Our daughter recently sent us link to a July 13, 2016 story in the Co.Design website by Diana Budds called The House Divorce Built – This floating home breaks up as fast as your relationship (and can get back together just as quickly). http://www.fastcodesign.com/3061767/the-house-divorce-built?utm_content=buffer463f7&utm_medium=social&utm_source=twitter.com&utm_campaign=buffer Ms. Budds said:
It’s a fact of life that people fall in and out of love. Around 40% to 50% of marriages in the United States end in divorce, and it’s rarely a clean break. Studio OBA, an architecture firm based in Amsterdam, wants to make one part of that process a little less painful: splitting up property. The firm’s prefab Prenuptual Housing concept, developed in tandem with Omar Kbiri, an entrepreneur and marketing specialist, is a single house that splits in two.
Recognizing that many people live on floating homes along Amsterdam’s canals, Studio OBA took advantage of the maritime setting and created a lightweight timber and carbon-fiber structure that’s composed of two sections that can drift apart and function as two separate houses when necessary. While the house is still in its conceptual phases, the architects plan to build a prototype, and Kbiri aims to begin taking orders for the prefabs in 2017.
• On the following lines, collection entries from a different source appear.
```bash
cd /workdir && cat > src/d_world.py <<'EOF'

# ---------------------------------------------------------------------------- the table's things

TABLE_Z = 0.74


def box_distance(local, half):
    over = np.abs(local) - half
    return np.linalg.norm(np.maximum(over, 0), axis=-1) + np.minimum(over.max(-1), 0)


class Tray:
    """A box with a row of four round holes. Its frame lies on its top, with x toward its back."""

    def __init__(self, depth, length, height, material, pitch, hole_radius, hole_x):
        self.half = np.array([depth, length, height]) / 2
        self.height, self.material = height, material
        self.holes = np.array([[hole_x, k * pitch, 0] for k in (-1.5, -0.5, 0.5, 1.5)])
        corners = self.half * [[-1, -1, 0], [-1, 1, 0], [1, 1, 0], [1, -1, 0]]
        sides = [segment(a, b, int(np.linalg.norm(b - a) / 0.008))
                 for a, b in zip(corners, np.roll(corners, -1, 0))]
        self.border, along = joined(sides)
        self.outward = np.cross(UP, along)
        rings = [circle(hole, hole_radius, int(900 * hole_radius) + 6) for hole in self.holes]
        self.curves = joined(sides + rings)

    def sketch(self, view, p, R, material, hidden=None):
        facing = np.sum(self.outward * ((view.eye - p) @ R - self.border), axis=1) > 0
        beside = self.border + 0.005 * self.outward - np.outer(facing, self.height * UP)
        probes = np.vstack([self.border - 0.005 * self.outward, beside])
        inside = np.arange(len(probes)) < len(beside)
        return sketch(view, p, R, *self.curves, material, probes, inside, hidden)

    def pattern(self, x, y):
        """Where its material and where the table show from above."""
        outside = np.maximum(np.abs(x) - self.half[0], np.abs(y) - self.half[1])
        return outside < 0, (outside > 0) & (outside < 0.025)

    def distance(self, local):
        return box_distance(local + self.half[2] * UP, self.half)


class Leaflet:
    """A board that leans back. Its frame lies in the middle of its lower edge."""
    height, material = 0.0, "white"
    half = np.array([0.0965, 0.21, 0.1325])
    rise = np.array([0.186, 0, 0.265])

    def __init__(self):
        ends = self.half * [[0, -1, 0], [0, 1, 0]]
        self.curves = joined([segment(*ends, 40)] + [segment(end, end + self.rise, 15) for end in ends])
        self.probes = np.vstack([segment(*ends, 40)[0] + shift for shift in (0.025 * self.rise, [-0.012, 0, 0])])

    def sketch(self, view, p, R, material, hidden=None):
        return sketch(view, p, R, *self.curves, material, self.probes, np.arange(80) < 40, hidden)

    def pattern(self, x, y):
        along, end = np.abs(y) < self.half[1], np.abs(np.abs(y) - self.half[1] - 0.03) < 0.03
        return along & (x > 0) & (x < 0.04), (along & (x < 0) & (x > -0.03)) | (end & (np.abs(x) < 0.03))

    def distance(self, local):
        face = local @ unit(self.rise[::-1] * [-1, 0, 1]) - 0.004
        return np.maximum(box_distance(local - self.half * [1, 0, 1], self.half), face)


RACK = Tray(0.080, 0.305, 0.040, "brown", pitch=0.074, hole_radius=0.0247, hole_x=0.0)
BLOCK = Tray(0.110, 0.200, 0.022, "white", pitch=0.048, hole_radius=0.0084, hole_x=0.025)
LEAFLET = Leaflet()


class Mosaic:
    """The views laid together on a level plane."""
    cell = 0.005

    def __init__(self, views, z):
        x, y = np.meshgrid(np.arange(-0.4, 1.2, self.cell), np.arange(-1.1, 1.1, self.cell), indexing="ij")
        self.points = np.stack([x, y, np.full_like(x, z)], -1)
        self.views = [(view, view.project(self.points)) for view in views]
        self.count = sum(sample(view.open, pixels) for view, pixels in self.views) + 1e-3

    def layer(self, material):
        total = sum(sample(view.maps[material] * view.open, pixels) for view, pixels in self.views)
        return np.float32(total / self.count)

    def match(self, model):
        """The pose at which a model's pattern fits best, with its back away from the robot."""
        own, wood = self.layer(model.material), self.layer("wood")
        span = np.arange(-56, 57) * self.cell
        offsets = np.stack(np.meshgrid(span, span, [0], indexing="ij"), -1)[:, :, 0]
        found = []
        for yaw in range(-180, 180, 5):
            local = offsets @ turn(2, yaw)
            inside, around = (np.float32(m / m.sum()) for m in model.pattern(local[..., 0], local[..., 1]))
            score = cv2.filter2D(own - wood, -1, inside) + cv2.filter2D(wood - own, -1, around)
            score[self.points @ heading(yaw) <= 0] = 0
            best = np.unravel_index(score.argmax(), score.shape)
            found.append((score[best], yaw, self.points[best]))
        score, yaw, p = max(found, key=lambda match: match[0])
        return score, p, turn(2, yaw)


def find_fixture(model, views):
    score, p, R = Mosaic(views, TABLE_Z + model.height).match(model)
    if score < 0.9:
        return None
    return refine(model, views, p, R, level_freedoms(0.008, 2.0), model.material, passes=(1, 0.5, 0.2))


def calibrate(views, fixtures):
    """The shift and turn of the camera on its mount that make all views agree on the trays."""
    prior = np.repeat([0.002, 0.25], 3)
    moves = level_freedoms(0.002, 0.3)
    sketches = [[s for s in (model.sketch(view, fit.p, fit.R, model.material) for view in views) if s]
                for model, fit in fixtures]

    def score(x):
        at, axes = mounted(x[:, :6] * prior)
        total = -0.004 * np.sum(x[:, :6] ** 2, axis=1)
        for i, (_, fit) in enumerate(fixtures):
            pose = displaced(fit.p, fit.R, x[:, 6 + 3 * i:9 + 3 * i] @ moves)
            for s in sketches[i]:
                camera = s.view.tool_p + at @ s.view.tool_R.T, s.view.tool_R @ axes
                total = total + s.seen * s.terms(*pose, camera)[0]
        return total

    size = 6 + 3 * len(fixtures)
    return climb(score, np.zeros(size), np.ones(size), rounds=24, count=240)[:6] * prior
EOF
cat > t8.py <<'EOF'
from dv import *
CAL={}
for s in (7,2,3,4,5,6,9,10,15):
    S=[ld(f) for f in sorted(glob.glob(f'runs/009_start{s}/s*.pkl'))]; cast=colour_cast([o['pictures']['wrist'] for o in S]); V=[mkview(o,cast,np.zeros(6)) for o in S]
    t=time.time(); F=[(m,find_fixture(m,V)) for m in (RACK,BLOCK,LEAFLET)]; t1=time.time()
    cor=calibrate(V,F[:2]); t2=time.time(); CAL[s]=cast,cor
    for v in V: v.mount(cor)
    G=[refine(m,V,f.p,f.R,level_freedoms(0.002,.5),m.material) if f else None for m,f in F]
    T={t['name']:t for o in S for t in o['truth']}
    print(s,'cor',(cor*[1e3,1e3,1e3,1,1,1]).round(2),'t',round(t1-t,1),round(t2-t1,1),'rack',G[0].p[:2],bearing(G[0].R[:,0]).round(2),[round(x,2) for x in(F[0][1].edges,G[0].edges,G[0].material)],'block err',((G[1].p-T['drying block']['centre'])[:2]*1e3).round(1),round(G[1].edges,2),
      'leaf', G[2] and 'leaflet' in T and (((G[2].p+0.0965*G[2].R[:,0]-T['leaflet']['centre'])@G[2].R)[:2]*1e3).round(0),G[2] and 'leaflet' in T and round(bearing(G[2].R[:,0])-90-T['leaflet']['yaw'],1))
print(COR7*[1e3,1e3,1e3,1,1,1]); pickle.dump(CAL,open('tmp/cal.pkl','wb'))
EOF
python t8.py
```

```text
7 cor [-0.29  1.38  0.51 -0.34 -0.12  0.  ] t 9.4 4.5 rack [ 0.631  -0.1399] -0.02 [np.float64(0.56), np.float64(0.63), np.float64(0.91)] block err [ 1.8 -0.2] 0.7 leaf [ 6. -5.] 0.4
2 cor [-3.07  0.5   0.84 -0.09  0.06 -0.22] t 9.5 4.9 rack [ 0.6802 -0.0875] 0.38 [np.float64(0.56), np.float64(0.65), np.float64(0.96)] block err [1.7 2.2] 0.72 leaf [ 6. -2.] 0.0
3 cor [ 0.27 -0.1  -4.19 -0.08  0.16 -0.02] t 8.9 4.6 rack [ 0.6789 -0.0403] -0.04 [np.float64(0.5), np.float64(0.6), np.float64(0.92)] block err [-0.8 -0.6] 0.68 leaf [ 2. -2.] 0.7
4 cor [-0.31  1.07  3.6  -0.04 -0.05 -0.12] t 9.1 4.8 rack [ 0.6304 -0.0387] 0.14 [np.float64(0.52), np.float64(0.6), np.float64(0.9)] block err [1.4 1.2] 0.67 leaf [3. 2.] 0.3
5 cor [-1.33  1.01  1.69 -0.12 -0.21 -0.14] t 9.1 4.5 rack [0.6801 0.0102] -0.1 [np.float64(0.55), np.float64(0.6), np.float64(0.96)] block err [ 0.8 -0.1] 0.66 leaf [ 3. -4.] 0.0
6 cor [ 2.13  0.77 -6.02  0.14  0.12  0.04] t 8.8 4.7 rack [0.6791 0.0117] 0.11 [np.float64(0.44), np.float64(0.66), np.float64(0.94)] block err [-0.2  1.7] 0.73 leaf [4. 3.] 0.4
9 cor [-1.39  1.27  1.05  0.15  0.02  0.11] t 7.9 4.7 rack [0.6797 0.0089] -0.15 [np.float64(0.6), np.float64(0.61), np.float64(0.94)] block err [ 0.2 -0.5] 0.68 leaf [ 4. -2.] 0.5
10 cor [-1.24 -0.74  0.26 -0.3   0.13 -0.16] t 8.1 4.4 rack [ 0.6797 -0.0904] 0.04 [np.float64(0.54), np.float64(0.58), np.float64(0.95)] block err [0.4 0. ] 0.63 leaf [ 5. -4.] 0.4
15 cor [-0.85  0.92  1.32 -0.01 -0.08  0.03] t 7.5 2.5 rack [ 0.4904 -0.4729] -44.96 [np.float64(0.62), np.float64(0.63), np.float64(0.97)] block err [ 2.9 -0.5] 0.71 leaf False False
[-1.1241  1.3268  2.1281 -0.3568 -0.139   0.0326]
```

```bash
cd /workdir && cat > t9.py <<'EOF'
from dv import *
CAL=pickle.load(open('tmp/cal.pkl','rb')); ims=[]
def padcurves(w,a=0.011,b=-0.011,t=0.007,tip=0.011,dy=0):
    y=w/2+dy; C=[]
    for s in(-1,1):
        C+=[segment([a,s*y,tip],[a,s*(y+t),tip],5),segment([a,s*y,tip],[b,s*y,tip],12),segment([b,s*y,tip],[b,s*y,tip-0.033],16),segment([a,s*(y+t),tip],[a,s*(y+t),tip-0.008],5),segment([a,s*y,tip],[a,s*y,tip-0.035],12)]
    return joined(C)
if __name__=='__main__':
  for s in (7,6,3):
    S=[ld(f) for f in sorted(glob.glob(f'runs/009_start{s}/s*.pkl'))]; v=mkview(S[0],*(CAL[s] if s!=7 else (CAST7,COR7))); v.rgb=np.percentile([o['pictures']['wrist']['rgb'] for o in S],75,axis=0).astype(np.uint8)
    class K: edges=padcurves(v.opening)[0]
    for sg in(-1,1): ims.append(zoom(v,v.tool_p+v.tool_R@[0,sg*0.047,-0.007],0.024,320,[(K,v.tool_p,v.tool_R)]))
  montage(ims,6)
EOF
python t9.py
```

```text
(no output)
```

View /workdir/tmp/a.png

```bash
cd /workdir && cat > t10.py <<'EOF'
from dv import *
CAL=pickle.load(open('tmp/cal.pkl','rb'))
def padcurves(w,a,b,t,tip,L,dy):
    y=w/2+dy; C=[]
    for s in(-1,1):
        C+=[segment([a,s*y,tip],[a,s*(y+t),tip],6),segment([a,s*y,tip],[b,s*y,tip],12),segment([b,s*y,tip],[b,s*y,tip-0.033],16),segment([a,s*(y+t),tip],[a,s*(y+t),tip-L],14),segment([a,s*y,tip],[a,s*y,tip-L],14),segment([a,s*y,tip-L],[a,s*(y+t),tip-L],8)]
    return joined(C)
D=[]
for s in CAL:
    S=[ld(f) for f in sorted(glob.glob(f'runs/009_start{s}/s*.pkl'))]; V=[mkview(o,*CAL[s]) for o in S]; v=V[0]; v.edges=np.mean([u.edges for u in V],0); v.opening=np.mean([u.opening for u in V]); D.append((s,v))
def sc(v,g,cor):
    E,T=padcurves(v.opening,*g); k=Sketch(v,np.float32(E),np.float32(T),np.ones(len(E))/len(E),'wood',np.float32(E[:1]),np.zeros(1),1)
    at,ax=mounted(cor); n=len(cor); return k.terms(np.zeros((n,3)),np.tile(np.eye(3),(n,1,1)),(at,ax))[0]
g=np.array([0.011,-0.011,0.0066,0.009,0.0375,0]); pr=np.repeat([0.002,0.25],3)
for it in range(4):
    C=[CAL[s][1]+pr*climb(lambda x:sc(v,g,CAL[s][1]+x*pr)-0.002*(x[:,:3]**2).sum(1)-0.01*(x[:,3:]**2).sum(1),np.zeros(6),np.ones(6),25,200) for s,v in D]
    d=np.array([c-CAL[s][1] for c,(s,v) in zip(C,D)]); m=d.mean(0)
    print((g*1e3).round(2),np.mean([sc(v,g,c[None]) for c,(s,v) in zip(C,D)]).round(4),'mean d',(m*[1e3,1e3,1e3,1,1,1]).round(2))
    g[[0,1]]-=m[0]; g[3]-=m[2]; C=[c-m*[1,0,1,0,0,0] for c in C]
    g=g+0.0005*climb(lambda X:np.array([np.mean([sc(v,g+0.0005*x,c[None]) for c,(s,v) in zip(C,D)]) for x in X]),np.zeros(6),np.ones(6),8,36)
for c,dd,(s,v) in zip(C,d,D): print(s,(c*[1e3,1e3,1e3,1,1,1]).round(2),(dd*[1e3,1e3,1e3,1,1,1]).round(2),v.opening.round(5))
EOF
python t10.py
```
We can stabilize the home front during an otherwise very hectic time,” Kbiri told Dezeen. “With this concept you namely don’t need to relocate after a breakup.
It just makes sense to create a design that can accommodate the complex realities of human partnerships.
In the past, architects have experimented with the notion of living spaces designed for after a relationship sours. Considering the volatility of housing markets—both rentals and sales—it just makes sense to create a design that can accommodate the complex realities of human partnerships. Additionally, the design would work for families: Parents of the boomerang generation could finally get their kids out of the nest by splintering off their half of the house.
While making a clean break is sure to entice some people to the design, those intent on a “happily ever after” ending take note: The two halves can rejoin into a single structure whenever the couple wants.”
In the January 21, 1983, the New York Times published the following story entitled “A House Divided: http://www.nytimes.com/1983/01/21/us/a-house-divided.html
CENTRAL CITY, Ky., Jan. 20— Virgil M. Everhart chopped and sawed away at the insides of his house today in the glare of television lights, cutting it in half because his wife had asked for an even property settlement in their divorce. He stopped after a judge criticized his ”cute trick” and awarded his wife temporary child support and alimony. Mr. Everhart, a 57-year-old welder who called his plan ”the only way I could figure to fight the system,” hacked through the floor, walls and ceiling to carve a line that would leave the interior in two equal portions, one marked ”His,” the other ”Hers.” ”The only thing standing between you and the jailhouse door is your job,” Judge Dan Cornette said today in Muhlenberg County Circuit Court. Janice Everhart said she did not want to bring charges against her husband, the father of her two teen-agers. ”All I want is my freedom,” she said.
This may show how far we have come. Couples don’t have to saw houses in half anymore, they can just take them apart!